Never did I imagine I’d be here. Not because I was anti-gun. My dad was a career FBI agent, so my siblings and I grew up with guns.

At the same time, my father was never particularly interested in guns. To no avail, we would beg him to go to shoots to show off his skills. More frequently he would remind us that many who keep guns in the house are more likely to shoot a friend or family member than a would-be robber or rapist. His proudest boast about his own career was that not once did he have to shoot anybody.

This may help explain why we all grew up supporting the Second Amendment in principle while not much interested in the practice. What changed? Certainly the rioters played a key part. But far more shocking than the rioters themselves has been the associated spectacle of police and political authorities across America standing down in the face of night after night of criminal behavior directed at the lives and livelihoods of innocent, law-abiding citizens.

Even in suburbia, many are no longer confident our authorities would or could keep us safe.
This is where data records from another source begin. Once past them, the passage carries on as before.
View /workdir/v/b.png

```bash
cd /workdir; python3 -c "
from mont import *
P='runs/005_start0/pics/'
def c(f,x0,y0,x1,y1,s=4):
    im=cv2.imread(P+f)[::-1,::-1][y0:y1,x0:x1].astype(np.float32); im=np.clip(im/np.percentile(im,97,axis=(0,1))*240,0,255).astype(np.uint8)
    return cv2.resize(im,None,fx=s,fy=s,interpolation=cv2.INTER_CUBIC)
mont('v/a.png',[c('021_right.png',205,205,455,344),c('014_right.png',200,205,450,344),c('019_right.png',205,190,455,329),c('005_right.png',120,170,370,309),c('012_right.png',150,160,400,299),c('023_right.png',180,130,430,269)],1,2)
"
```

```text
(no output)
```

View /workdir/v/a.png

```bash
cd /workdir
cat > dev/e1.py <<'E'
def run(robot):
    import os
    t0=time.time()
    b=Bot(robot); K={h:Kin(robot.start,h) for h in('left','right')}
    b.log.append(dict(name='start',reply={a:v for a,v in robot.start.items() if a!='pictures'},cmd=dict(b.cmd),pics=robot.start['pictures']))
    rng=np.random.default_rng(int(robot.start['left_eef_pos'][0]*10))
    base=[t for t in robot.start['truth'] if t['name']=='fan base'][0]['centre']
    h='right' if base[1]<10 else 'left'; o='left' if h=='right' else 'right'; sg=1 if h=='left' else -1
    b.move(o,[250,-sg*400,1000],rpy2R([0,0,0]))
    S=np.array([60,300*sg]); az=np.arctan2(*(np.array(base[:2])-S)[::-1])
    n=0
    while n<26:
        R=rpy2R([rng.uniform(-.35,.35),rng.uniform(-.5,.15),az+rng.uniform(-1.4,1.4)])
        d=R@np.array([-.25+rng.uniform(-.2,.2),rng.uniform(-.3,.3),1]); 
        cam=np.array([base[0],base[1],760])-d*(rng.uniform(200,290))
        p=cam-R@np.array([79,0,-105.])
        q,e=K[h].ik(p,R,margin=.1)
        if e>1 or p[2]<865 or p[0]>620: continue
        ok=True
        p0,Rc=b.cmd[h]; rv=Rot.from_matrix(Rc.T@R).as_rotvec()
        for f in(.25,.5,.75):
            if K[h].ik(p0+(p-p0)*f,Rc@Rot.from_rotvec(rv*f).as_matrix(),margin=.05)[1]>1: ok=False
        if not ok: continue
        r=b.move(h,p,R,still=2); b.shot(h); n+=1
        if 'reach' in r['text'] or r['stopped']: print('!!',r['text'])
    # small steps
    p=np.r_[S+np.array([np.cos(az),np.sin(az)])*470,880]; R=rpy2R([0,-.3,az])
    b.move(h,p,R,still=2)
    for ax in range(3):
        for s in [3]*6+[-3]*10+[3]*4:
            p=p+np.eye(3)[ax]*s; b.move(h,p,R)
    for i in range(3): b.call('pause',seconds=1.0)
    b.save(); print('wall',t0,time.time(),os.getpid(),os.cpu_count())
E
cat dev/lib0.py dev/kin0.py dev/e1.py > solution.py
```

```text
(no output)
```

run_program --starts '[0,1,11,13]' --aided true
In a small suburb such as mine, what would happen if even 100 or 200 people bent on violence were to arrive at once? Could our small police force really handle it? Or would we be left to fend for ourselves like Mark and Pat McCloskey in St. Louis, who defended their home and were then treated as if they were criminals?

A few years back, I asked a former colleague whom I knew to be pro-Second Amendment philosophically if he owned a gun. He answered no, and then asked if I had one. I said I wouldn’t know what to write down as my reason for wanting one.

He told me, “Write down, ‘Because I don’t trust the government.’ ”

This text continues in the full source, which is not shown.